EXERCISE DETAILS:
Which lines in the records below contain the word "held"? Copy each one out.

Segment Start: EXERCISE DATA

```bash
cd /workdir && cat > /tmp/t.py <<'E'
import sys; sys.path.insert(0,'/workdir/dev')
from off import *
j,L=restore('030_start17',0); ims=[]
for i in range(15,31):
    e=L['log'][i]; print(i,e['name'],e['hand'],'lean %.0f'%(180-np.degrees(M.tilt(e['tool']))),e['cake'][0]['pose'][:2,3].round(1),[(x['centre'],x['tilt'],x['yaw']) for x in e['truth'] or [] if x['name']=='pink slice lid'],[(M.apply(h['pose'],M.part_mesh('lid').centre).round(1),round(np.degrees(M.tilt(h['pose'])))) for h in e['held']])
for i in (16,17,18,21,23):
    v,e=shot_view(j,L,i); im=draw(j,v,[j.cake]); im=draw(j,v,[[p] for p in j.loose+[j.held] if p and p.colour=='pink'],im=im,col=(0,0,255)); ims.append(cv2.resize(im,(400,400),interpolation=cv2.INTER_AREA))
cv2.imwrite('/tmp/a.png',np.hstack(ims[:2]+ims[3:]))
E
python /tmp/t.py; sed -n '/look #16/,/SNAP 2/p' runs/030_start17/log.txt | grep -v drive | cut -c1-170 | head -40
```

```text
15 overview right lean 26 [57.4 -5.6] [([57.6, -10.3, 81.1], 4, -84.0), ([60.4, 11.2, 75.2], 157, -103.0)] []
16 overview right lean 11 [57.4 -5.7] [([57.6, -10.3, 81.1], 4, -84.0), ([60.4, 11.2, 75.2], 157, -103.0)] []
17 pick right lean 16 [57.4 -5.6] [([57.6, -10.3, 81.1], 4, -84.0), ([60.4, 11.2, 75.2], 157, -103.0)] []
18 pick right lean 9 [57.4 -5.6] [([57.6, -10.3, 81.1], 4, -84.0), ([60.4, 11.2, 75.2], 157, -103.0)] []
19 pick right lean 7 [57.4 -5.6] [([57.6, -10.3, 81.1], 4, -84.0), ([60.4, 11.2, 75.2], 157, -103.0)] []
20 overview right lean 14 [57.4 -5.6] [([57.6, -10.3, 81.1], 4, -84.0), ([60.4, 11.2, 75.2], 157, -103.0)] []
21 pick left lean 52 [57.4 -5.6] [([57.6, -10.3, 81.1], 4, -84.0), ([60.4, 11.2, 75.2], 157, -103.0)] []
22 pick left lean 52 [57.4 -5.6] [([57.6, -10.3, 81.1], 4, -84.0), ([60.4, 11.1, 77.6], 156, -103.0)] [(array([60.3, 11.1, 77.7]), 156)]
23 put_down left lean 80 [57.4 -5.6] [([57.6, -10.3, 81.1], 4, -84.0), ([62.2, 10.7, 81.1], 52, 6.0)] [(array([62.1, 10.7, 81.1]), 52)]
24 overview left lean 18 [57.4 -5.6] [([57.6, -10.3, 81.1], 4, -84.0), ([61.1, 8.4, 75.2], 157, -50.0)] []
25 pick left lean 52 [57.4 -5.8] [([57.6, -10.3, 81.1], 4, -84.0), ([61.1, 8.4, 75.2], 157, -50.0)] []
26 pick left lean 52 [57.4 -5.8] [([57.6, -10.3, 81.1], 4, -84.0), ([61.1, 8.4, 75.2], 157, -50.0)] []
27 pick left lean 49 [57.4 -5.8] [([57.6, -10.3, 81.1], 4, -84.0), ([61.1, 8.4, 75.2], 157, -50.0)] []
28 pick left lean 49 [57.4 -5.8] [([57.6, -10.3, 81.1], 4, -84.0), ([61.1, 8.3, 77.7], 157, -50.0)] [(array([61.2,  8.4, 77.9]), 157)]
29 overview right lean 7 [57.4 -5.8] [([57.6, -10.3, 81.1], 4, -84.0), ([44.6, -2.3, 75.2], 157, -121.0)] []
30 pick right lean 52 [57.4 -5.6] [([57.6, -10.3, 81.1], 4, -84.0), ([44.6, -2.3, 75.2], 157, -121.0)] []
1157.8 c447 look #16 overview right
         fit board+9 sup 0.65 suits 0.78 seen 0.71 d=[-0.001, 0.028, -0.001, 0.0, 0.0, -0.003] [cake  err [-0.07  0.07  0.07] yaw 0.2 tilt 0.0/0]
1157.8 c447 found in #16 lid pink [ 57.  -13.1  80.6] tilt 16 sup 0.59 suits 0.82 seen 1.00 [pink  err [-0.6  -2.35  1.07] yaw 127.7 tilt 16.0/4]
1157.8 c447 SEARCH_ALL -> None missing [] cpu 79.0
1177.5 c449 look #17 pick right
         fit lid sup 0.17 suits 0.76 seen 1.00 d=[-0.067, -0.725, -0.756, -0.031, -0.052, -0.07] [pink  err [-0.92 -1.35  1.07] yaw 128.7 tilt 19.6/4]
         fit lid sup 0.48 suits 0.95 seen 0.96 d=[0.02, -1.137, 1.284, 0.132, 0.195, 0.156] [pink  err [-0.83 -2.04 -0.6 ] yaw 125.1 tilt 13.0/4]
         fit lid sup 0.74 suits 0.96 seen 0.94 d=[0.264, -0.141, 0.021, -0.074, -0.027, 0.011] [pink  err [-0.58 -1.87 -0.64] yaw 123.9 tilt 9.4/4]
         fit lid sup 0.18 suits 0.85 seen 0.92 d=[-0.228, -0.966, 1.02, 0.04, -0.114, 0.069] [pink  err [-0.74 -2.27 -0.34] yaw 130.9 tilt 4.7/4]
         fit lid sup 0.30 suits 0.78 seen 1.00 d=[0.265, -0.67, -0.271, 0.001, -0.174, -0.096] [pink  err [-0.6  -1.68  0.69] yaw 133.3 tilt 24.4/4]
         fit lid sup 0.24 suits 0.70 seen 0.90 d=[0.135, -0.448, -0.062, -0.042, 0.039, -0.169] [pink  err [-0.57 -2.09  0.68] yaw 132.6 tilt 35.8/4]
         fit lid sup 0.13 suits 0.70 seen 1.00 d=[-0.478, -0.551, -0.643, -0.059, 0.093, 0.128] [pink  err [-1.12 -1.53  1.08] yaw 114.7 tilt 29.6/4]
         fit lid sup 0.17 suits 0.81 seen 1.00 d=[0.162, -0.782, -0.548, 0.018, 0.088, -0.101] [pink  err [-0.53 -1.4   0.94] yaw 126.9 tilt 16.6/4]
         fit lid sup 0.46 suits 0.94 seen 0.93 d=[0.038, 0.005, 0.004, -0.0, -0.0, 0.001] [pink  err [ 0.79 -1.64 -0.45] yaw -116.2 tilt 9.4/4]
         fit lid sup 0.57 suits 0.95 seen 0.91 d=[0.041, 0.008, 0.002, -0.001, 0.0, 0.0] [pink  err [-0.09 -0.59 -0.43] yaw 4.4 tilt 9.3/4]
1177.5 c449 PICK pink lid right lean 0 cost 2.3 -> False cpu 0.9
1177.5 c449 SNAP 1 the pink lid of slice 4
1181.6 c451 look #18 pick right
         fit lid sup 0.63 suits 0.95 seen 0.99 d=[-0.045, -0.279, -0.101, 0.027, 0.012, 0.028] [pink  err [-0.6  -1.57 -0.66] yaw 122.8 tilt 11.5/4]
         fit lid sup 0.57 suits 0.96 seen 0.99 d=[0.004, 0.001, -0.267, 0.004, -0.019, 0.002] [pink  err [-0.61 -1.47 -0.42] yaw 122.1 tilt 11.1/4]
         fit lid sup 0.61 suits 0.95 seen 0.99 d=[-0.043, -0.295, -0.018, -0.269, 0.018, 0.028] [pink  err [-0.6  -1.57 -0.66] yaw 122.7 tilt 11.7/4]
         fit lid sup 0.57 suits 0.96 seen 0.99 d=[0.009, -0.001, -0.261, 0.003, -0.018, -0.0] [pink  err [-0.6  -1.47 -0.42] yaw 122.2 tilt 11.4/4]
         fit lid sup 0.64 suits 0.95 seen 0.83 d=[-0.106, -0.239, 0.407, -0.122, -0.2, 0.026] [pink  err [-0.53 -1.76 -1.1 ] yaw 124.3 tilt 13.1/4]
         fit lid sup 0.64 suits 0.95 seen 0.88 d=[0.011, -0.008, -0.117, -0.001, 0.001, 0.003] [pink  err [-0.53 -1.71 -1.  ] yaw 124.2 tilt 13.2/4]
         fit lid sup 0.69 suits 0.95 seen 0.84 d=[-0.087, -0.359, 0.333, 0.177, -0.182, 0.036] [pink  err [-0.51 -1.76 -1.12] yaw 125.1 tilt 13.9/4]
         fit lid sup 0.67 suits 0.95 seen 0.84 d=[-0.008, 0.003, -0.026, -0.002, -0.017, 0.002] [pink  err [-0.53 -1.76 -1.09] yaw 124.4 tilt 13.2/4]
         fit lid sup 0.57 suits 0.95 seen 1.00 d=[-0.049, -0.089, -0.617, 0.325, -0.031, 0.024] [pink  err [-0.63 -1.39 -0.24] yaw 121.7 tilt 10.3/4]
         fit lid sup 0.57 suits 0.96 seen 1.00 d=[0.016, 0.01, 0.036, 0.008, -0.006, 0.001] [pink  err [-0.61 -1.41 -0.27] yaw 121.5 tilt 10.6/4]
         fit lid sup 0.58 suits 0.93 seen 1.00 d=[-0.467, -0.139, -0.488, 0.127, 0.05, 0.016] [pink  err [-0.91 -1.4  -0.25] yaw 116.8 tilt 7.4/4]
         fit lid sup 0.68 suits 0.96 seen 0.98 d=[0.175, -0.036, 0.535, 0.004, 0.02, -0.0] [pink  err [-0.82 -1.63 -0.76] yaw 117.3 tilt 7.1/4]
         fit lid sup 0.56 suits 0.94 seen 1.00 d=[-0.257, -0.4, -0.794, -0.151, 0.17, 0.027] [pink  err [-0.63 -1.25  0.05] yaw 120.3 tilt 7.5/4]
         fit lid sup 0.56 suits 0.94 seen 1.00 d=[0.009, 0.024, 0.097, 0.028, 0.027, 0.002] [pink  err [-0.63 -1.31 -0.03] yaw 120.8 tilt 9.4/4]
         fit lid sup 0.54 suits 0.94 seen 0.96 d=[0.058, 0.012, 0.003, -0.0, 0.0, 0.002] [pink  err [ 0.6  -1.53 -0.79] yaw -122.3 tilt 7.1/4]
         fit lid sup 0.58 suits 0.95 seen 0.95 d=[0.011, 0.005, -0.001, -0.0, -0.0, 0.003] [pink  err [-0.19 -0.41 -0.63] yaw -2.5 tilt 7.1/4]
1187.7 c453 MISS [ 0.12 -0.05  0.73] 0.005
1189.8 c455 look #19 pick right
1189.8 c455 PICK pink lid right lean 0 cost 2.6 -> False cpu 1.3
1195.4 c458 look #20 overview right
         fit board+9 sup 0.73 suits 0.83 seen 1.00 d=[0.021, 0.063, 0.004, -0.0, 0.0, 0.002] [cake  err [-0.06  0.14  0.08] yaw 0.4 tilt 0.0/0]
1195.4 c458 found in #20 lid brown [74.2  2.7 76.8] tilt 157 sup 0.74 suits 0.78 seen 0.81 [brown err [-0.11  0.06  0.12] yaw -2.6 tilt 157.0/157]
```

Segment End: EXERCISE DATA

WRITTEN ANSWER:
    e=L['log'][i]; print(i,e['name'],e['hand'],'lean %.0f'%(180-np.degrees(M.tilt(e['tool']))),e['cake'][0]['pose'][:2,3].round(1),[(x['centre'],x['tilt'],x['yaw']) for x in e['truth'] or [] if x['name']=='pink slice lid'],[(M.apply(h['pose'],M.part_mesh('lid').centre).round(1),round(np.degrees(M.tilt(h['pose'])))) for h in e['held']])
    v,e=shot_view(j,L,i); im=draw(j,v,[j.cake]); im=draw(j,v,[[p] for p in j.loose+[j.held] if p and p.colour=='pink'],im=im,col=(0,0,255)); ims.append(cv2.resize(im,(400,400),interpolation=cv2.INTER_AREA))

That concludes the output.